А тут своя пляска пошла, так хватило, как иглами по бокам, насквозь. Степные бураны наши и новый тулуп пронижут, а на нас будто кисейка только. Спирток уж плясать начал, в холостых ботинках. И доха-то у него по швам поролась.
«А не вернуться ли, – говорит, – чего-то меня цыганским потом прохватывать начало…» Запросишься. «Ворочай, Власка, – говорю, – Бог с ней, и с кулебякой». Тот поворотил и… – «да где ж дорога-то?» – спрашивает. Нет дороги. За какие-нибудь двадцать минут попали мы в ад кромешный, в живую тьму. Как в театре: повернул кто-то ручку, трык!.. – кончилось освещение, тьма и тьма. Ночь – и грозящая музыка бурана.

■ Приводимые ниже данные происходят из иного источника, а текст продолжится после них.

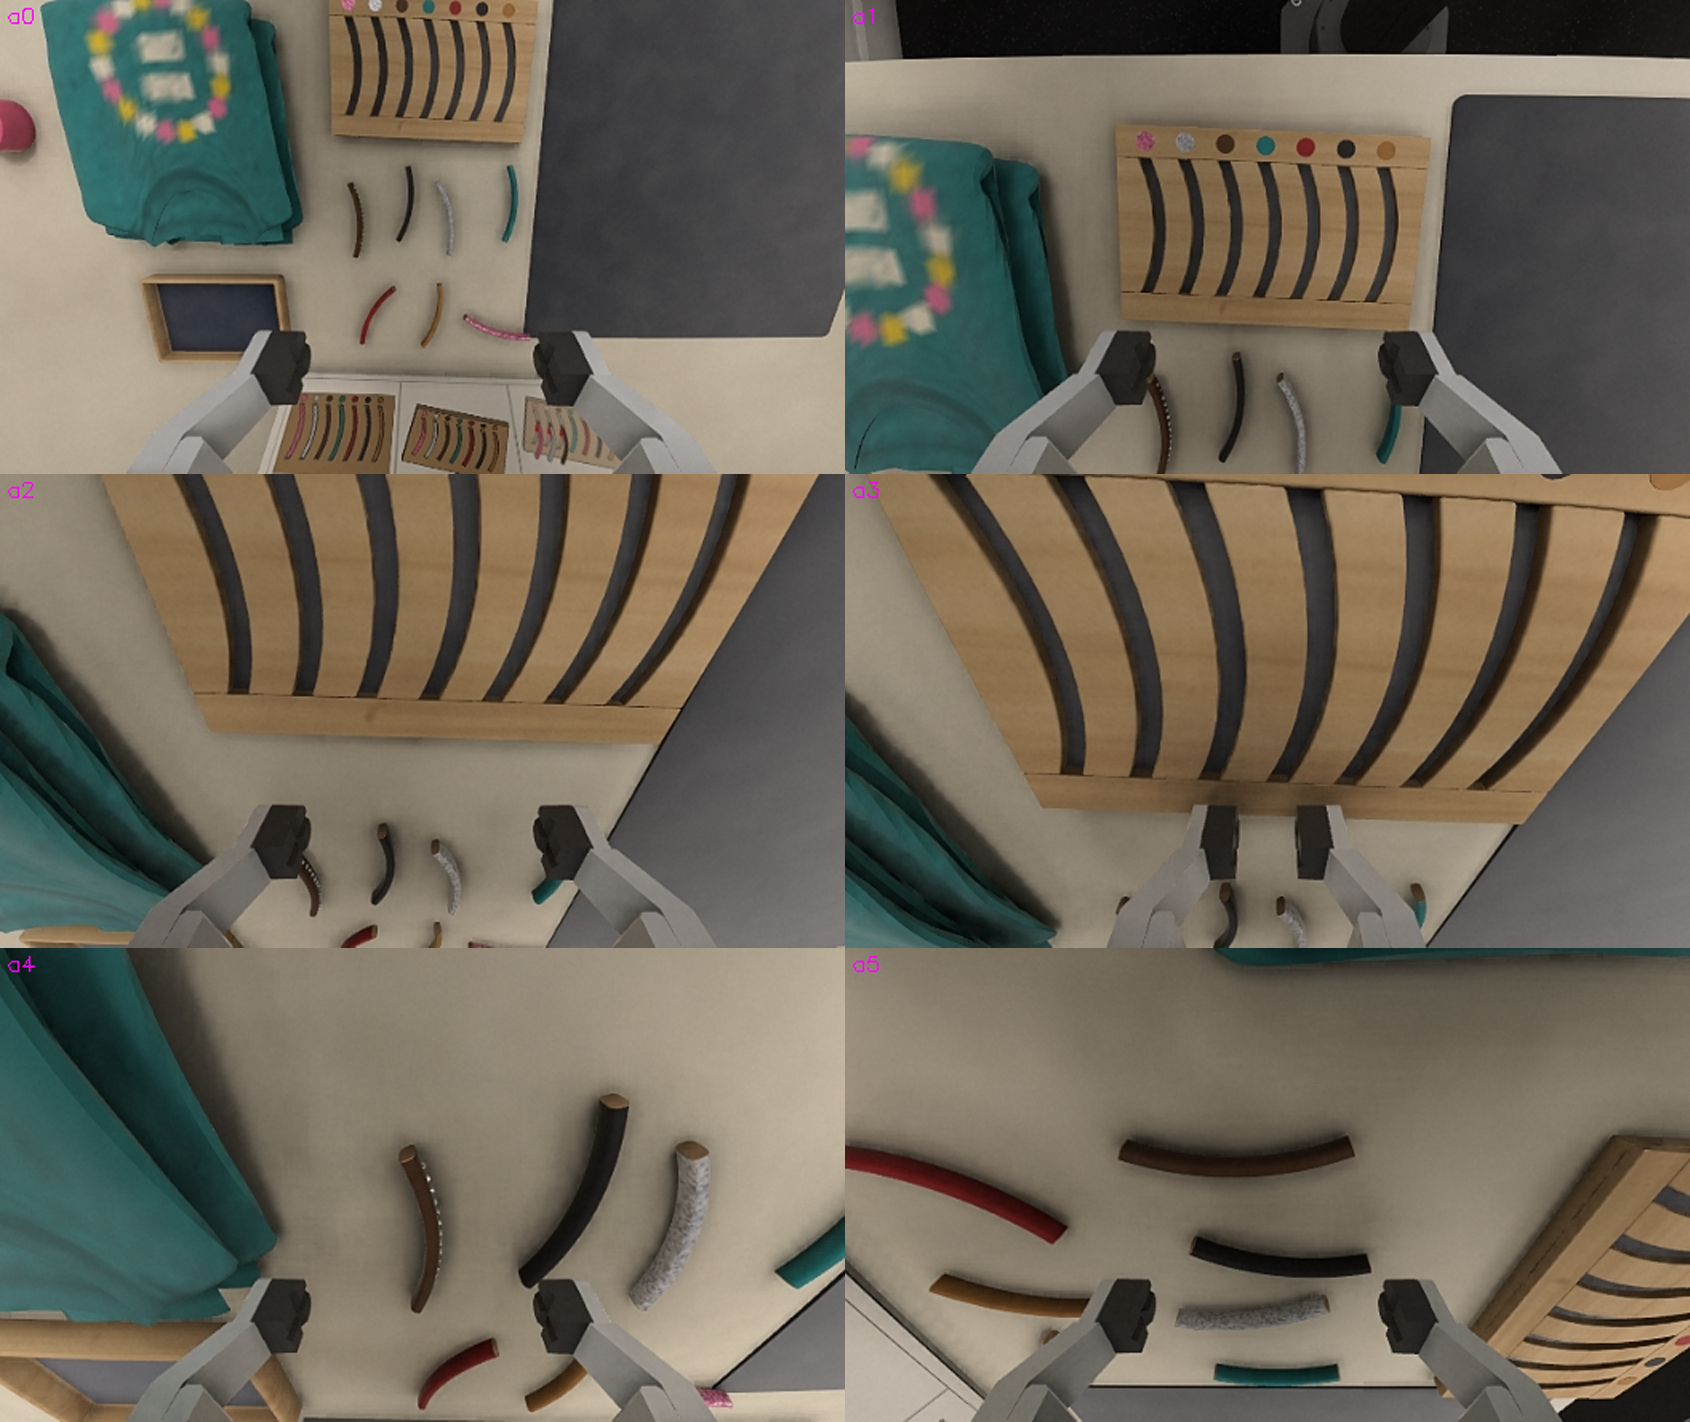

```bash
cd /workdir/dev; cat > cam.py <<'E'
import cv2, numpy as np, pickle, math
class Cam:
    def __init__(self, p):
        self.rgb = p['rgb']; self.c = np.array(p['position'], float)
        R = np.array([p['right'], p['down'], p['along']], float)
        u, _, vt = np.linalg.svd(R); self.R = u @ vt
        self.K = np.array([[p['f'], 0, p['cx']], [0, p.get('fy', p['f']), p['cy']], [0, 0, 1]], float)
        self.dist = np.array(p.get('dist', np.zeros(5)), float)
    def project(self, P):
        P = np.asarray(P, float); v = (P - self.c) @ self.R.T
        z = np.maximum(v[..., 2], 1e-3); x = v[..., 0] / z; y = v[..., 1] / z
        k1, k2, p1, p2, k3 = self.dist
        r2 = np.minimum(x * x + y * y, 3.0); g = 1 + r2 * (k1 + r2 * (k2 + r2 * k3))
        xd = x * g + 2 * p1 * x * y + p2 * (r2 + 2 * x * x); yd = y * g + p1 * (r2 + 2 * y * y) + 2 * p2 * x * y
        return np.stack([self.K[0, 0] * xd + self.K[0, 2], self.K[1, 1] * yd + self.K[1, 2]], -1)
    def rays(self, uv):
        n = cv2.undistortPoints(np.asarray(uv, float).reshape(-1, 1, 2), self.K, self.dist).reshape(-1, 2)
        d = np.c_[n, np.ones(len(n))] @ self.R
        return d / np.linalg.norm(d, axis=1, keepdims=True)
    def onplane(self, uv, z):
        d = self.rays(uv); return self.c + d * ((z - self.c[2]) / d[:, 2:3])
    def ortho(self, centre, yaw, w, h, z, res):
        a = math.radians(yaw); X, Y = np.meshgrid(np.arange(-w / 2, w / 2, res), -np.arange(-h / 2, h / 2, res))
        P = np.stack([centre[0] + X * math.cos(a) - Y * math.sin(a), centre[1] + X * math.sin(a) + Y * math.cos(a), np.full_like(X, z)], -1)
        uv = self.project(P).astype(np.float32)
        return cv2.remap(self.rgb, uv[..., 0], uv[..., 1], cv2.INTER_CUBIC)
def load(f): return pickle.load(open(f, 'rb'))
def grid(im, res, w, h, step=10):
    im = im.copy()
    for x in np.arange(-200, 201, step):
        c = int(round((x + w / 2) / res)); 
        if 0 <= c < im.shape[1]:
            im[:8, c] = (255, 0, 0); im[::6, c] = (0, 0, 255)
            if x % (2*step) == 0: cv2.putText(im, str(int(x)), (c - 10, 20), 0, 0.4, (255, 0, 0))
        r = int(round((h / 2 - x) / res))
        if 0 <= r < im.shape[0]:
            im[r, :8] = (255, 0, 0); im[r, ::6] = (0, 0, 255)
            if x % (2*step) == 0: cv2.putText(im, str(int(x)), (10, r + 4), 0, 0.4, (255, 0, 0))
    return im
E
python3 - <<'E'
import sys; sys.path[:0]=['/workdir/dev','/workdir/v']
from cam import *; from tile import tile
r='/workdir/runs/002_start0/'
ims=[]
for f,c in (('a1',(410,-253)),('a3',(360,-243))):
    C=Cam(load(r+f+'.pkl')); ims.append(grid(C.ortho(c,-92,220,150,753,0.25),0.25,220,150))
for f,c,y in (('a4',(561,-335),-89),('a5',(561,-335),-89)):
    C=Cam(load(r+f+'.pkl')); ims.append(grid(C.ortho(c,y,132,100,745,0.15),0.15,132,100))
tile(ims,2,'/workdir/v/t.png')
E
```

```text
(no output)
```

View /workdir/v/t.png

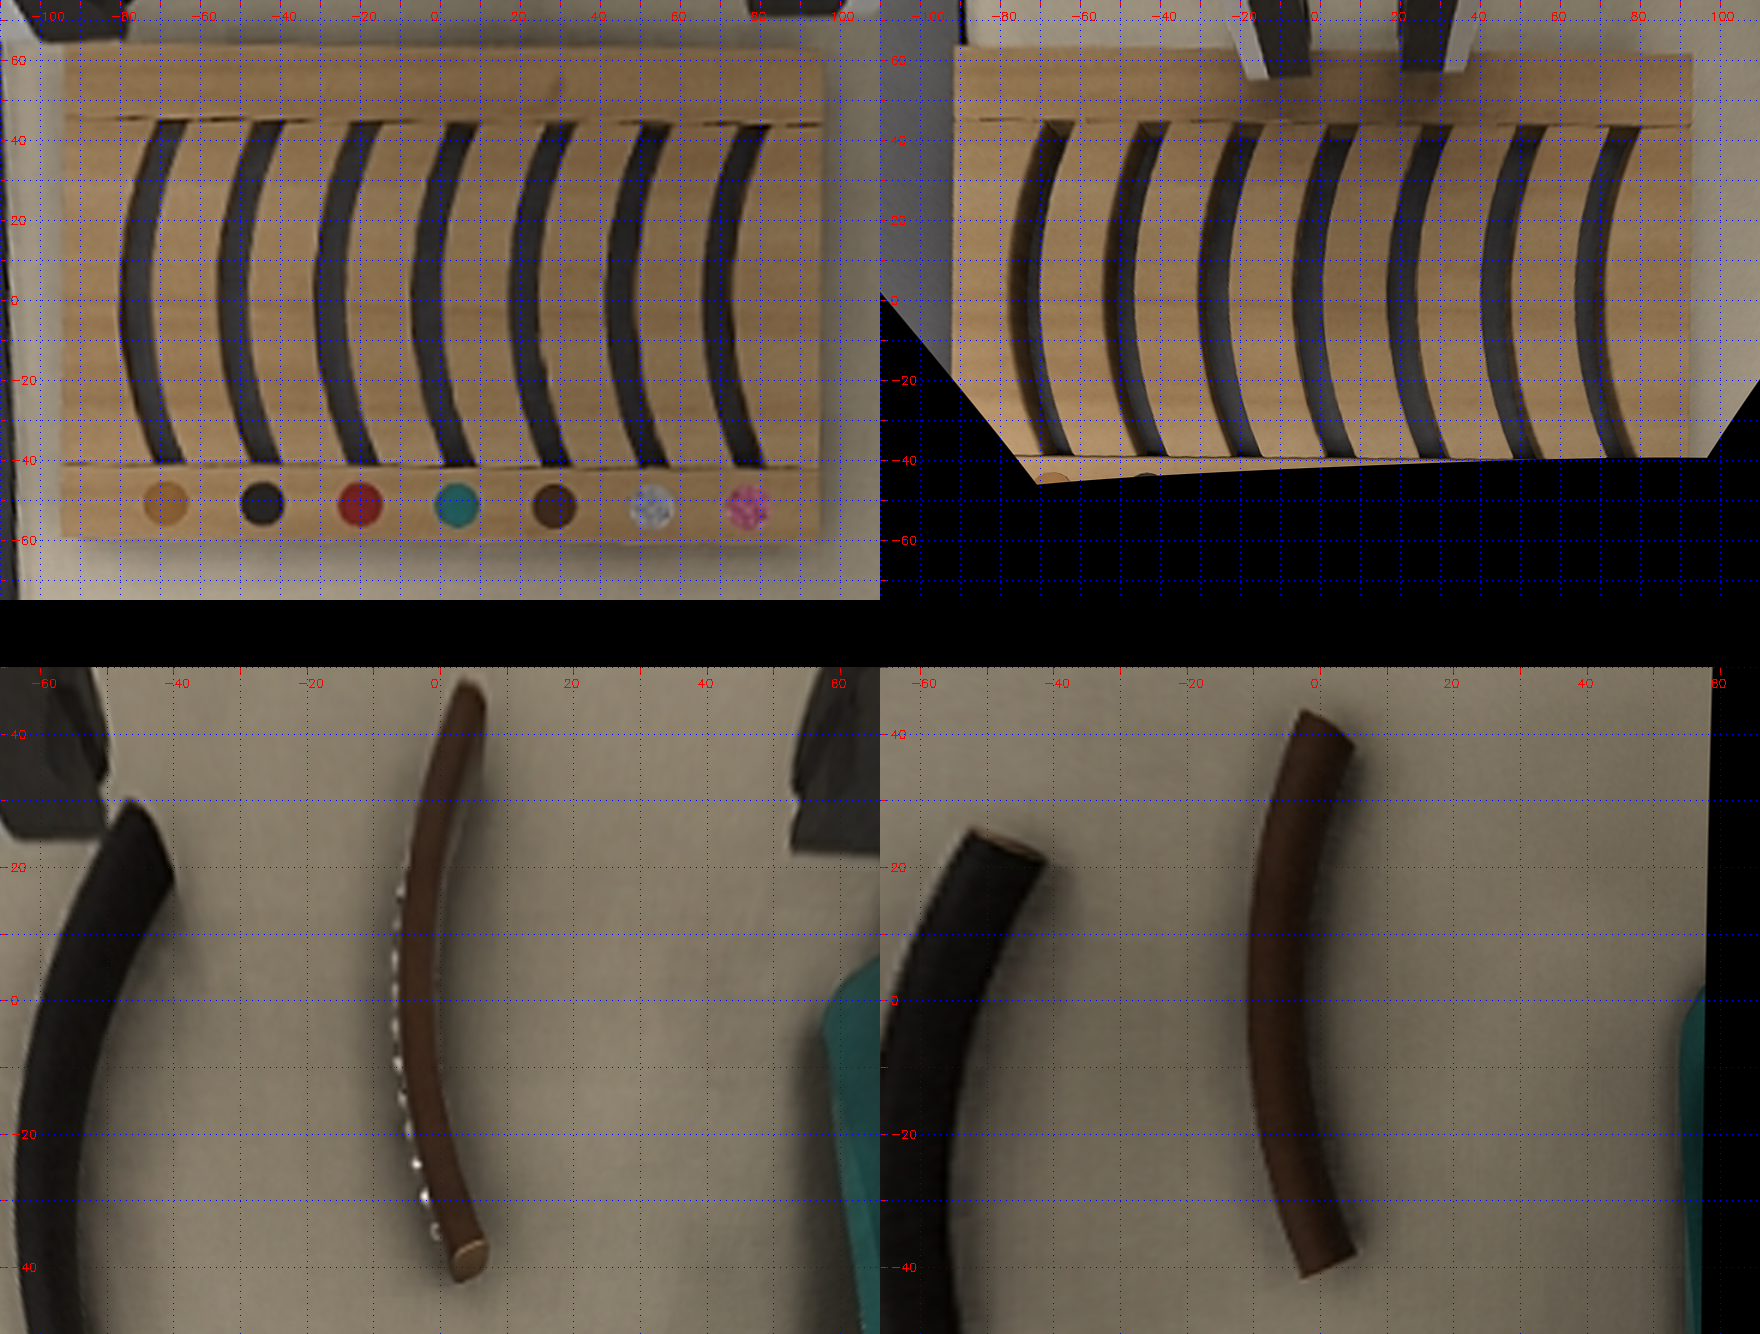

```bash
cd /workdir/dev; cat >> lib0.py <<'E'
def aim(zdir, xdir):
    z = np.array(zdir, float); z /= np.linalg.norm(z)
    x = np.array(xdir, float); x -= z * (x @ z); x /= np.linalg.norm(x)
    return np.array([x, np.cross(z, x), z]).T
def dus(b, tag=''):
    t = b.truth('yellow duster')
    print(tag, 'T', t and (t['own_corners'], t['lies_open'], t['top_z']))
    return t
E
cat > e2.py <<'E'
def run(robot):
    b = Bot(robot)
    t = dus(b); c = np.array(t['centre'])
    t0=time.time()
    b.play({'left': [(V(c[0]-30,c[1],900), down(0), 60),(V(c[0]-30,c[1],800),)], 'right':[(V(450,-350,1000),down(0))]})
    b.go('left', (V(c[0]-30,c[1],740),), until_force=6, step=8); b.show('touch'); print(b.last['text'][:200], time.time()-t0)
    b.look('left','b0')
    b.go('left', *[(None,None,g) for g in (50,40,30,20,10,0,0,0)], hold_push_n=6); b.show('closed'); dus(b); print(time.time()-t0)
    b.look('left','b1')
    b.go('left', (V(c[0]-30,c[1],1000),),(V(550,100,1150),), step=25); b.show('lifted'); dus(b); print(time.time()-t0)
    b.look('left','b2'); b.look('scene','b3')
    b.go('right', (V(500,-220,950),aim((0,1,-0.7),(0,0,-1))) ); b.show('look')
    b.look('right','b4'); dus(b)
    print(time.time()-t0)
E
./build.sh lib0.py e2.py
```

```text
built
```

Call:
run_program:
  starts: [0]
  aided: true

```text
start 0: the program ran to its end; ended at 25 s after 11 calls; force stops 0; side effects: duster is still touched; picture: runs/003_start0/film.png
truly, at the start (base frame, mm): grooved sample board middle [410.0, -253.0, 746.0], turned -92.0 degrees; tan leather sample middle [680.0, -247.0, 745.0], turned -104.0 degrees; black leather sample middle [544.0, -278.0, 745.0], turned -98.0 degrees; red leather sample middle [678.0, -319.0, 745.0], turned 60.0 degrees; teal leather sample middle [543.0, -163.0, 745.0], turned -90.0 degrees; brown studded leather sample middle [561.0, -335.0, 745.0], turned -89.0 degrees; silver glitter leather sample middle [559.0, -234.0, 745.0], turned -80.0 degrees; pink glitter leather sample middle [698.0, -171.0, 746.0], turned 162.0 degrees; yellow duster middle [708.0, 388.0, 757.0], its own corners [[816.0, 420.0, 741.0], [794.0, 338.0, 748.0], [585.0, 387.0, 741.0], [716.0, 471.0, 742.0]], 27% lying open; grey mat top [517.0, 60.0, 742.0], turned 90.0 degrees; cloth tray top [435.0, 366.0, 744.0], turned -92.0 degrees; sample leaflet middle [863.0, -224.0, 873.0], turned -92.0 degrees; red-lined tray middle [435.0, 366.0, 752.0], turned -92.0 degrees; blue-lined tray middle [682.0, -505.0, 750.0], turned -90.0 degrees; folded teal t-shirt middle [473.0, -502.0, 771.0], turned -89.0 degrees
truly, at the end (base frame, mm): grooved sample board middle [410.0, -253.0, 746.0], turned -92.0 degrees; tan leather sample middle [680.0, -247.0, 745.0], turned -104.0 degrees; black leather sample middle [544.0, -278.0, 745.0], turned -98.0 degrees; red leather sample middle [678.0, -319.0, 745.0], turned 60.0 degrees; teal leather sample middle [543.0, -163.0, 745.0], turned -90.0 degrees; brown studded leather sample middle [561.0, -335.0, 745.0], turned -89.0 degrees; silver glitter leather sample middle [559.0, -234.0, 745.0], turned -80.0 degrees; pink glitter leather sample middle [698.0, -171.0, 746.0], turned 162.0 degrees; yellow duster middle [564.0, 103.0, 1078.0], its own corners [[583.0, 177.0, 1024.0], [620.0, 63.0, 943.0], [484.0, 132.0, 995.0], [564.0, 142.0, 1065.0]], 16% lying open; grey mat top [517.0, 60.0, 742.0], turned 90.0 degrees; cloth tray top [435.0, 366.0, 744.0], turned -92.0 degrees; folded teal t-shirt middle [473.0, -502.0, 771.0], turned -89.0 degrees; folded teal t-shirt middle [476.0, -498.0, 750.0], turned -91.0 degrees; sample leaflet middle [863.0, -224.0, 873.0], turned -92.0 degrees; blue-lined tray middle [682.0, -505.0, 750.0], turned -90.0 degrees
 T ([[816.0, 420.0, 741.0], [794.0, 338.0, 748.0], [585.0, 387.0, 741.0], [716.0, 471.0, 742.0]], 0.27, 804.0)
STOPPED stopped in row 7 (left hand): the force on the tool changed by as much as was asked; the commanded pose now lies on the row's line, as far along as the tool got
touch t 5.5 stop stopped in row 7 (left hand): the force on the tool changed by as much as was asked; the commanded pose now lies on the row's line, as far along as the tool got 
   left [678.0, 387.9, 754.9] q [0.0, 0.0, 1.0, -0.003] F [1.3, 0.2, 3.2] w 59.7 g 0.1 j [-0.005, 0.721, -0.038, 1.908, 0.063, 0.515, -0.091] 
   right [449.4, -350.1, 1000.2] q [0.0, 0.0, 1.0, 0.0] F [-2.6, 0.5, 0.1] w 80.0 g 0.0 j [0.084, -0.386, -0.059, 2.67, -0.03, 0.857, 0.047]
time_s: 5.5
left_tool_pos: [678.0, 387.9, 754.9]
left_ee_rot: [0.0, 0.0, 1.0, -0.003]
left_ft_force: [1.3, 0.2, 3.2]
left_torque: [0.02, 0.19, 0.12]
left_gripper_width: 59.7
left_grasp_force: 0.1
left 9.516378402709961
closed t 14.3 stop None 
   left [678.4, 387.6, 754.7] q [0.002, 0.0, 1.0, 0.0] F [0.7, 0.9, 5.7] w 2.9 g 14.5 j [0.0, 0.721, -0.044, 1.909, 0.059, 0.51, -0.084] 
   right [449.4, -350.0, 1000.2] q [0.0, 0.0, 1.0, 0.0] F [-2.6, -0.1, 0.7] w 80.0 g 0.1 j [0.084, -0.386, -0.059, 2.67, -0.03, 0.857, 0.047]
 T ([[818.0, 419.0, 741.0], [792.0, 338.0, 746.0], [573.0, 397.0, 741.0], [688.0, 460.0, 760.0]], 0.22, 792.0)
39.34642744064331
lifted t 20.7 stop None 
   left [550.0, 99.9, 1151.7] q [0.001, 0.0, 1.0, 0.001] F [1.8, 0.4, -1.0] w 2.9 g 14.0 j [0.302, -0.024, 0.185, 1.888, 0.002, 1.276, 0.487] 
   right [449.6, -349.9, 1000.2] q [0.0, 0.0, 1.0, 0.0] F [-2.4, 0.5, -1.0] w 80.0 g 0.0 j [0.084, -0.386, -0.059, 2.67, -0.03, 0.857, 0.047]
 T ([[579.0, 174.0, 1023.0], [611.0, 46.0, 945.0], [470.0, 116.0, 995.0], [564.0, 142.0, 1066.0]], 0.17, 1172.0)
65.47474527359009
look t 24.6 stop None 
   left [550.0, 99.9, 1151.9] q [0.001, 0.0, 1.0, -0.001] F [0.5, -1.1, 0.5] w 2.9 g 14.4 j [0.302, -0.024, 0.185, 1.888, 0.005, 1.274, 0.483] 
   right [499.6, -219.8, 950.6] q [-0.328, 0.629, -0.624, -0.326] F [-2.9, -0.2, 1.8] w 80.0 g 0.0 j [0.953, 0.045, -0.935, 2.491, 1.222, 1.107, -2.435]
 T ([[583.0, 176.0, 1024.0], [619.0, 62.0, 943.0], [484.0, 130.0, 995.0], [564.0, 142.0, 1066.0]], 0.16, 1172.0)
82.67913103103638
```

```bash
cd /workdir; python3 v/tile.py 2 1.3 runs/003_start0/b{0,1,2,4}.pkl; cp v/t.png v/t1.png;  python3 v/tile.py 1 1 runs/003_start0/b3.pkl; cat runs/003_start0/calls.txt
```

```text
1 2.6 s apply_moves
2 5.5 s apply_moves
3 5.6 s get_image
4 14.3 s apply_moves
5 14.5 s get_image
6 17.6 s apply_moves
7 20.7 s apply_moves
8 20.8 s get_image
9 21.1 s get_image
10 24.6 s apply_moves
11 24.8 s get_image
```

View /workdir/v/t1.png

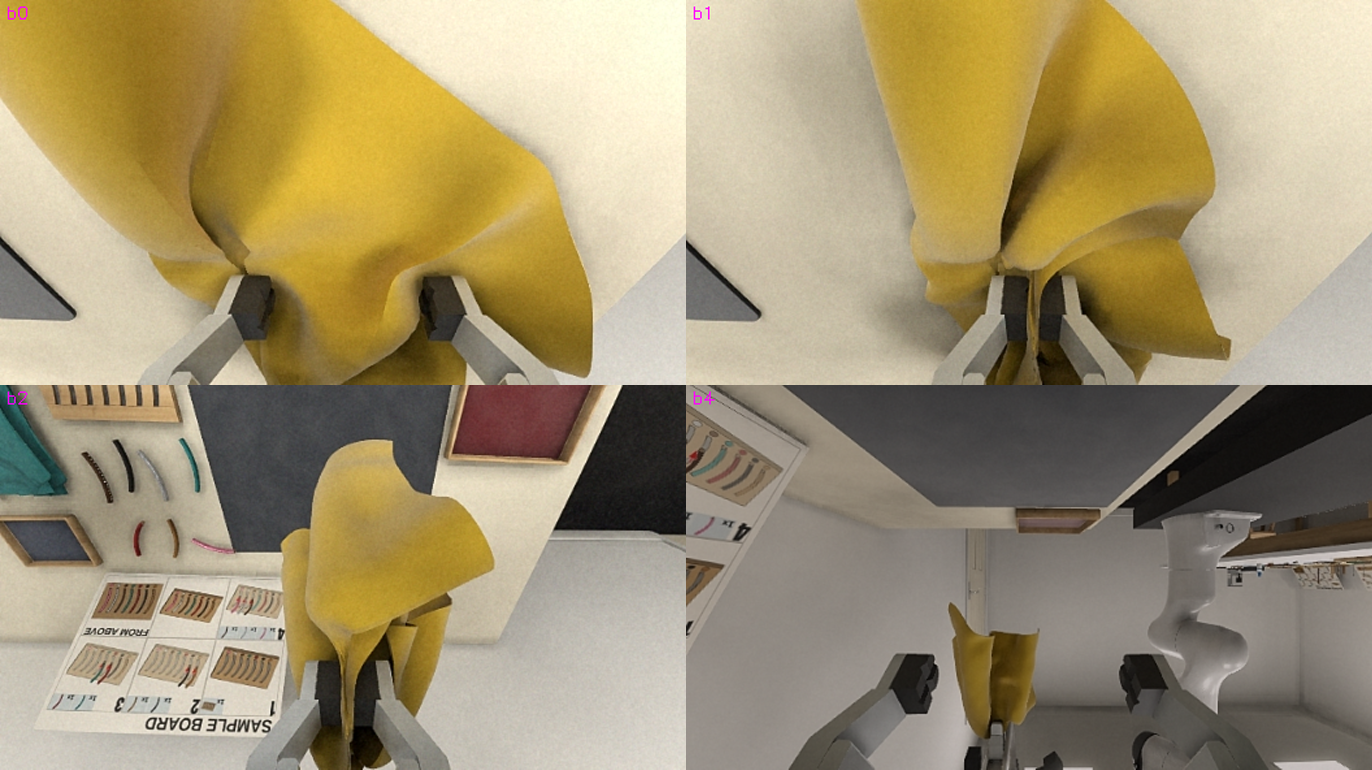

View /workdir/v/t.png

Ну, будто сон… Только-только садами ехали, солнышко золотилось в сучьях, вот-вот весенняя музыка начинается… – а тут!.. куда-то движемся, в пустоту. Промоины, овражки – по тряске слышно. Думаю – дубовый косячок найти, оттуда можно определиться. «Прибытково» мое в трех верстах, под изволок, лошади бы учуяли… – нет никакого дубнячка-кустика. Соображаю: промоины, трясет нас… это мы влево забираем, на Касогово – вправо надо. Велел правей. Власка мой тоже согласился: верно, на Касогово забрали. По ветру определиться? А ветер со всех концов, самая разъехидная крутень, вертит, несет, сечет, и мелко-мелко, едкой снеговой пылью, секущей, острой. И по-шло… будто совками в рыло, горстями, как из кулей… в груди как ножами роет, кончился воздух, дышать нечем, одна пустота ломучая. Ужасное это ощущение, когда кровь разламывает все ткани, кости, – кольями грудь ломает. Стало мне жутковато: в глазах зайцы, и такое, знаете, мистическое чувство, будто это не просто стихия разыгралась, а что-то живое, злое, сбивающее, гонящее. И как бы мне приоткрылся «таинственный лик вещей»: кто-то за ними кроется.
Сколько мы так вертелись… утерялся смысл времени. Минуты ли, часы ли, – будто выехали давно-давно. Вынимаю часы – не вижу. И пальцы закалели. Слышу: Власка мой что-то хлопочет, уши все потирает рукавицей. «Ба-рин, ми-ленький… – никогда так не говорил, – замерзаю, варежки не взял, голые рукавицы… и снутри не греет, тюрьки только похлебал с хлебушком». Парнишка сразу и заслабел. Втащил я его в санки, сам сел править. А куда – не знаю.
И догадало меня опять на часы взглянуть: как-нибудь спичку чиркну, увижу время. Снял замшевую теплую перчатку, полез за спичками… хвать! – обронил перчатку. Где найти! – в миг замело сугробом. Не усидишь: стегает, пригибает. Засунул руку, повернулся лицом к саням. А там Спирток ботиками выплясывает, ругает Власку: все сено ногами затолок. А где там сено, – все снегом завалило. Насунул я Власкины рукавицы, а они, как ора, смерзлись, тепла не держат. Руки онемели, вожжи у меня выпали, и думаю: пропадем, вот она, гибель-то, совсем просто.
И оттого, что казалось простым и непременным, – стало жутко. Говорю Спиртоку: «А ведь пропадем мы!» А он, циник, еще острит: «Скверно, без подготовки приходится… а главное до кулебячки-то не доедем». И понял я, что – «без подготовки», прямо отсюда – туда. И тут, впервые в жизни, подумалось: «Как же я так и не собрался все обдумать, столько еще надо разрешить тех вопросов… о Боге, о бытии, о – будущем. Есть – или ничего?» От этого и жутко стало, что «без подготовки», сразу, как на внезапном экзамене, и будет присутствовать «сам министр».
И вдруг – кинуло к лошадям! Помню, ткнулся в мокрую шерсть и полетел куда-то – ляпота! – как в приятный пух. Мелькнуло: «Вот оно, самое то?..» А совсем нестрашно. И тут же понял, что это еще не то, а в овраг свалились, в пуховый снег. И лошади ничего, удачно. Спирток зовет: «Жив, ямщик удалой?.. черт тебя побери… глаз я выколол, с твоей правкой!.. приехали к кулебяке, лопай!» Циник.